Friday, October 8, 2010

One Night at Cleo...

What started as a biff this week, turned into one of the best nights I've had in a while.

My wonderful friend Howie designed the titles for Wall Street 2: Money Never Sleeps and invited a bunch of folks to get together, watch the movie and celebrate his success with drinks afterward. So me and my girl Rachel head to the Arclight only to discover that not only were we 18 minutes late for the movie; we're a week late for the party. D'oh! Howie changed the date and I was so swamped with work, I didn't realize. Starved for both food and each other's company, it'd been weeks since we'd had a good catch-up, Rachel and I set out for the new Redbury at Hollywood and Vine to get drinks and tapas-sized munchies at Cleo instead.

We saddled up to the bar (no waiting and loads of individual attention from our wonderful bartender, Dan) and got to perusing the menu. But they only gave us one so this was my view as Rachel read the drinks and I read the savory courses.

Dan documented our ordering teamwork with the gentle glow of Cleo behind us.

Unlike some of SBE's locations, Cleo feels warm and homey, less of a club and more like the living room of a stately manor, complete with your grandma's china. The restaurant's dinnerware was all ordered from Ebay so it's mismatched but beautiful and oddly familiar. The Chateau Marmont used to do the same thing with their tea cups and, in my opinion, lost a great deal of their charm when they switched to more modern, matching, streamlined cups.

Cleo's menu is tapas by way of the Mediterranean with leaning into the Middle East thanks to ingredients like Za'atar, a favorite since I was a child. When I was a kid, my family would take trips to Israel and we'd always have to stop by the Old City so my parents could buy baggies of the spice, which consists largely of sumac, sesame, cumin and oregano, to bring back to New York. It was treated like sacred olive green dust in my house.

At Cleo, Za'atar clings to melted butter brushed over hot housemade bread fresh from their wood-burning oven. Fragrant, doughy and glistening with just the right amount of grease, the bread can be plunged into a variety of dips, the most popular being labneh (a Middle Eastern strained yogurt) and feta. A little bit of Greece with a detour through Persia, if you will.

But I'm getting ahead of myself. Before we got into food, we had to get into drinks and Cleo is part of the current mixology trend to use all fresh fruit juices and wild flavor combinations.
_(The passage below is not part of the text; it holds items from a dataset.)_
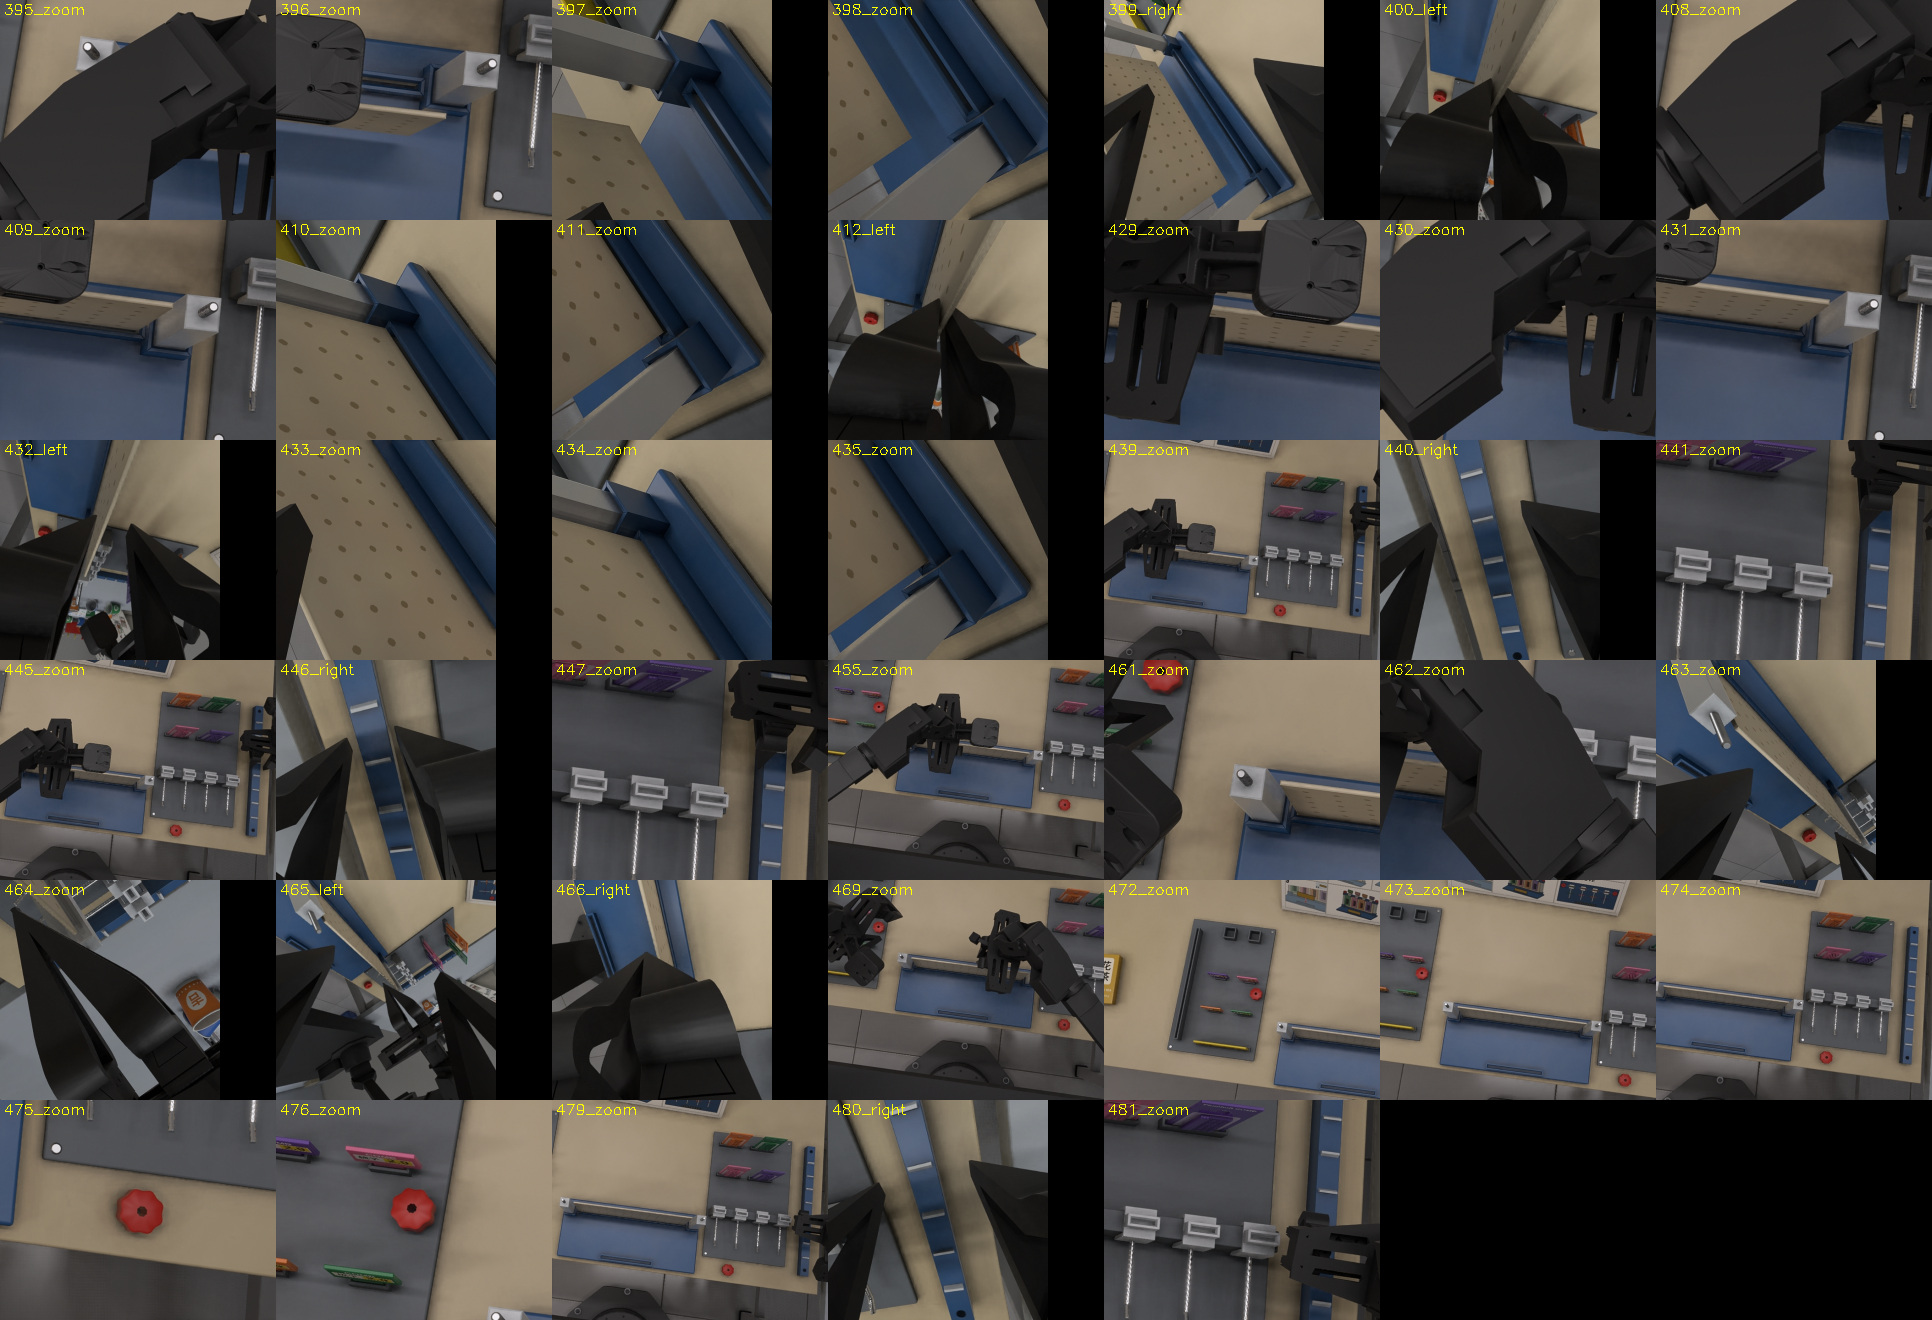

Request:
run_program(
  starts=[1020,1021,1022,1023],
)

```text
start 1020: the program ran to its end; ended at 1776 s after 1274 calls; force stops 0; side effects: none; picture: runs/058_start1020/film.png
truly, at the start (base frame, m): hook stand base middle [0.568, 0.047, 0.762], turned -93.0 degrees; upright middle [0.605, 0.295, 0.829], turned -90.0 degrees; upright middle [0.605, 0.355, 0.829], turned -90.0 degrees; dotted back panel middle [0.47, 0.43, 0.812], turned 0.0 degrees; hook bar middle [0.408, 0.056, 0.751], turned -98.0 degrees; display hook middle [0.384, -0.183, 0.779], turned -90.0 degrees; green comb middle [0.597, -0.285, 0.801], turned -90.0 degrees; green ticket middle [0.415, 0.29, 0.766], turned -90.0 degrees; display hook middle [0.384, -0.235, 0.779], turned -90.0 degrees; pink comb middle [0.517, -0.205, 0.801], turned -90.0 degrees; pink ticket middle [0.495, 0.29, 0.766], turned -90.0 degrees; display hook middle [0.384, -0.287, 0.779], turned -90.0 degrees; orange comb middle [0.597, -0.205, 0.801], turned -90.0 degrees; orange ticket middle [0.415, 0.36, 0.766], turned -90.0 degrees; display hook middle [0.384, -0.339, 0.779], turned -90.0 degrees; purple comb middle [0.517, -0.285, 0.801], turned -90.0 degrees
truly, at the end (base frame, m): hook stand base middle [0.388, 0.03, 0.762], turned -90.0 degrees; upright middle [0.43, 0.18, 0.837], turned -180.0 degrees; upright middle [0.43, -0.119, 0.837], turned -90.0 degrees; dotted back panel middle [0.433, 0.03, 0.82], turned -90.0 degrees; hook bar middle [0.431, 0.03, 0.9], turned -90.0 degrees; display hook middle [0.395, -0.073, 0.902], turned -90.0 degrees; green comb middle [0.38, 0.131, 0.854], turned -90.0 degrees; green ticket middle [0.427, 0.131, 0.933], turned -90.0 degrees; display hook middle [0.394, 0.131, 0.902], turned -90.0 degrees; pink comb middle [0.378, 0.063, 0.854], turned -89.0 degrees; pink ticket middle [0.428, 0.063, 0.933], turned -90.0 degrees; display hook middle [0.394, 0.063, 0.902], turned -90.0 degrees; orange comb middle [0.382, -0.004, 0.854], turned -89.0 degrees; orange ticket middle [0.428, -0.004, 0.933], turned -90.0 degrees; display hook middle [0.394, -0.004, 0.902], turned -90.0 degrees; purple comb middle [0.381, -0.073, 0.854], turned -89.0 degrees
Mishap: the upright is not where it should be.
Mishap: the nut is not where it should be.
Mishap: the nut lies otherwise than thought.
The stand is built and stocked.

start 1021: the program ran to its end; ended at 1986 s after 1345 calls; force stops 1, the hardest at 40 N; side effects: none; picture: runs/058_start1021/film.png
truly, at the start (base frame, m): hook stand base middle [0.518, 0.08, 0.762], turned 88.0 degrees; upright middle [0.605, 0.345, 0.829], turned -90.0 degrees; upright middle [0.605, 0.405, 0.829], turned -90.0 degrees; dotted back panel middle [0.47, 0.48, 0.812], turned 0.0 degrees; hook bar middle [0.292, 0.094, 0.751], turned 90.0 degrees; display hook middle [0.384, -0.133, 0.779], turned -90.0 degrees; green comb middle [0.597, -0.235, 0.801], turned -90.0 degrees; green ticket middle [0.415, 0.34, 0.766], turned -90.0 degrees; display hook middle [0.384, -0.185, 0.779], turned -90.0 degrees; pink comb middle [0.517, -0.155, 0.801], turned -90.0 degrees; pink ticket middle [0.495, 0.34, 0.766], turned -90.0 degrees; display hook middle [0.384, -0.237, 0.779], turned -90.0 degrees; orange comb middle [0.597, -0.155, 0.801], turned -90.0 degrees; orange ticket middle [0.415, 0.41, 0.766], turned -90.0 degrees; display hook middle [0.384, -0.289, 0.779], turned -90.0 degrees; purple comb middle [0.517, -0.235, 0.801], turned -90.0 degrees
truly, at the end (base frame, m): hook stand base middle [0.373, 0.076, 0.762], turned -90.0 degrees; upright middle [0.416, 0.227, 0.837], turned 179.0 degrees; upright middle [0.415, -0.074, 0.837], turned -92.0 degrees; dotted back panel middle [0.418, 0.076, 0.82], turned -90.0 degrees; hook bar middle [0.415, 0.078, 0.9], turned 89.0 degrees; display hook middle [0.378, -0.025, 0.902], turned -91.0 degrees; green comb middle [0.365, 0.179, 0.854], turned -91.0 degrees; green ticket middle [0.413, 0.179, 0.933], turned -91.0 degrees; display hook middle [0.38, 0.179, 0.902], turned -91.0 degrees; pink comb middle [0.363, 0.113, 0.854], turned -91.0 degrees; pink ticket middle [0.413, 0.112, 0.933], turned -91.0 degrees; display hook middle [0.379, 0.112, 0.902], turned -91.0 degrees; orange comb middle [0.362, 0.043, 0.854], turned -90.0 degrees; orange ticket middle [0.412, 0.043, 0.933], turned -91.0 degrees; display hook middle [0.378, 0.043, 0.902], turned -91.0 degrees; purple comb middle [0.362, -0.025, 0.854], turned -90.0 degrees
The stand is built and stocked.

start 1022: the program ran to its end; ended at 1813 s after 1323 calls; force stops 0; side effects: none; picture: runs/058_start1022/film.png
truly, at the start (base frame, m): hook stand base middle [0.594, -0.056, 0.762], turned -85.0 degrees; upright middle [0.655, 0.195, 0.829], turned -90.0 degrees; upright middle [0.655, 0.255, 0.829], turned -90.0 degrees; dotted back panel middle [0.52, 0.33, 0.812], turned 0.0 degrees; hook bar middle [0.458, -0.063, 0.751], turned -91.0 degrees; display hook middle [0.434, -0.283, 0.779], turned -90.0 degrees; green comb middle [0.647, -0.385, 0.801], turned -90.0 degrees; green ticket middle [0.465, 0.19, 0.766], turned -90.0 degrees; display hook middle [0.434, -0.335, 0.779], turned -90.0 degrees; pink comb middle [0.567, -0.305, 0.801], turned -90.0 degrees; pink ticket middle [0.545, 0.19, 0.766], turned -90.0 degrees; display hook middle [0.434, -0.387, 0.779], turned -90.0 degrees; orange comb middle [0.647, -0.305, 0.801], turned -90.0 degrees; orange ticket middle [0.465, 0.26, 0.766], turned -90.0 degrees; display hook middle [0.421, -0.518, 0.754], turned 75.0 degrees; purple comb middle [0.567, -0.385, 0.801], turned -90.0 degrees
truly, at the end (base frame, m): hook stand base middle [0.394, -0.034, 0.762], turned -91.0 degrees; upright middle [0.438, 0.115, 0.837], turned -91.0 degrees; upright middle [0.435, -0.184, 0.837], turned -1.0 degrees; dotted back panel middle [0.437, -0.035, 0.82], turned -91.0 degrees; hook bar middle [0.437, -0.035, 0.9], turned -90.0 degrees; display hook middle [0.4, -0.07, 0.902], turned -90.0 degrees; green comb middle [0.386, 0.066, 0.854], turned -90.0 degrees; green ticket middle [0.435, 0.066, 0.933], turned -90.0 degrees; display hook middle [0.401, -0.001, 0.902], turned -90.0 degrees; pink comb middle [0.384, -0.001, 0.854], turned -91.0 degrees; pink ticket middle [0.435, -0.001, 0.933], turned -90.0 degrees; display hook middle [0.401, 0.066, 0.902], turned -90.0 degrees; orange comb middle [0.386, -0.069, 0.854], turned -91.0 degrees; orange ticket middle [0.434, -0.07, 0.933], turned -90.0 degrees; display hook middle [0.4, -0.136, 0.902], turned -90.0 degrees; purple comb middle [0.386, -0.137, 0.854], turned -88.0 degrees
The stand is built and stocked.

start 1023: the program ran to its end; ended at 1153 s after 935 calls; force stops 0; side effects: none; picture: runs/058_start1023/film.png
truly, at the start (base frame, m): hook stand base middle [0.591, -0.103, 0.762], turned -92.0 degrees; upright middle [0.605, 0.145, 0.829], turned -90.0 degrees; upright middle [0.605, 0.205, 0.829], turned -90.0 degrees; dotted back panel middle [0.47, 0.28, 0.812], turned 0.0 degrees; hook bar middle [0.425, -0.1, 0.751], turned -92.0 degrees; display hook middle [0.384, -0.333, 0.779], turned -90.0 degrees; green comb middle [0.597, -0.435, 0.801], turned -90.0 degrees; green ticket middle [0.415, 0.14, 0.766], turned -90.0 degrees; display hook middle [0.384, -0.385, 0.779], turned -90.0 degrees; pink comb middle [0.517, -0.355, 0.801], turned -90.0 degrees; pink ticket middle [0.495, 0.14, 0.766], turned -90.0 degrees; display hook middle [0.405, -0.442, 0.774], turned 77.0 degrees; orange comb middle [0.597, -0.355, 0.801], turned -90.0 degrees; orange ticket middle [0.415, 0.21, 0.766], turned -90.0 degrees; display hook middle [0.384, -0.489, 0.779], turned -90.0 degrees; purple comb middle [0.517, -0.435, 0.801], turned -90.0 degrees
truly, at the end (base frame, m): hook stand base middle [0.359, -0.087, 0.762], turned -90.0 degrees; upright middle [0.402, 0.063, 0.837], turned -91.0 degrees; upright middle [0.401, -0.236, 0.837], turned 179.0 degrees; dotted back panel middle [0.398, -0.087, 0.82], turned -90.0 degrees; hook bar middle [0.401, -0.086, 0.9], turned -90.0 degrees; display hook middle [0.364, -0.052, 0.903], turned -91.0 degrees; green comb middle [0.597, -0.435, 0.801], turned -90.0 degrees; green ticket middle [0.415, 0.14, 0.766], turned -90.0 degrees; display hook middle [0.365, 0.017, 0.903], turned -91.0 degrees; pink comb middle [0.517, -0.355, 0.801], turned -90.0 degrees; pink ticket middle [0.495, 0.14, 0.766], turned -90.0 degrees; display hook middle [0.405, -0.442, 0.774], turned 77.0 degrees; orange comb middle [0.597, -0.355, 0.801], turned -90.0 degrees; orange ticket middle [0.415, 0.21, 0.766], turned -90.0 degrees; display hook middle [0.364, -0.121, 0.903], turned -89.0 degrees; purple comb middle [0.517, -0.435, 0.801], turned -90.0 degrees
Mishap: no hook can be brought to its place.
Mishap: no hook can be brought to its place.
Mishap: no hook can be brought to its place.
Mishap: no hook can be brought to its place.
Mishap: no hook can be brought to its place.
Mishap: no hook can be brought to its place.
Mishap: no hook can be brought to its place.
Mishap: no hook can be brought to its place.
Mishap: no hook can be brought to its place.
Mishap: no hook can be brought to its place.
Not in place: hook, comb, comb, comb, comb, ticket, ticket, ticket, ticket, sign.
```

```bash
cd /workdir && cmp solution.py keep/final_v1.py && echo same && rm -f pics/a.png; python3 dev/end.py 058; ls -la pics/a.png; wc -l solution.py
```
Looking at a drink menu where everything in $14 bucks, it gives me pause. But when we took the first sip of this strawberry and basil cocktail, every penny seemed worth it.

Refreshing and deceptively strong, this bad boy had danger written all over it. It's the kind of thing you could slurp down in five minutes, have three of and suddenly realize you can't feel your legs. So damn good.

Next, we had the beet salad (I've yet to meet a beet I didn't love) which featured golden and red beets, candied walnuts, arugula, frisee, avocado and fennel fronds in a sweet-tart pomegranate molasses vinaigrette...
...Which was so delicious, I dipped the ultra-thin crust of our wood-fired flatbread with mini artichoke hearts, potatoes and wilted dandelion greens that blended a slight bitterness with creamy earthiness, into the leftover dressing.

Next, dessert arrived; a baklava-inspired apple strudel, with walnuts and honey syrup resting inside the phyllo crust, and yogurt sorbet, light and refreshing.

Happily sated, the only thing left to do was a mini-Cleo photo shoot. Our bar-mate buddy Michael tried directing us, but his ideas included things like, "Grab each other's boobs," and we weren't about to go there. This was as close as we got for his viewing pleasure.

We abandoned the bar and headed home, but not before a quick stop in the lobby for some atmospheric posing...

And a little executive realness. FYI: Those shoes I'm wearing are from Ebay too.

Rose Water and Orange Blossom Baklava
makes 16 servings


1 pound walnuts, lightly toasted and roughly ground in a food processor or blender
1 1/2 teaspoons cinnamon
2 tablespoons granulated sugar
1 package phyllo pastry
1 cup unsalted butter, melted

1 cup water
1 cup sugar
1 cup honey
Zest of one lemon
1 teaspoon Rose Water
1 teaspoon Orange Blossom Water

Preheat oven to 350.

Combine walnuts, cinnamon and sugar and set aside.

In the bottom of a greased 9 by 13 pan, place one layer of phyllo and brush liberally with butter. Repeat six more times, buttering each delicate layer, until you have 7 layers of phyllo. Spoon 1/3 nut mixture over phyllo and top with 5 more individually buttered sheets of phyllo. Repeat the process two more times and finish with 7 layers of phyllo. Brush final layer with butter and bake for 50 minutes, until golden brown.

While baklava is baking, make syrup by boiling all ingredients together for 10 minutes.

Remove baklava from oven and pour syrup over it. Cut into squares or diamonds and serve.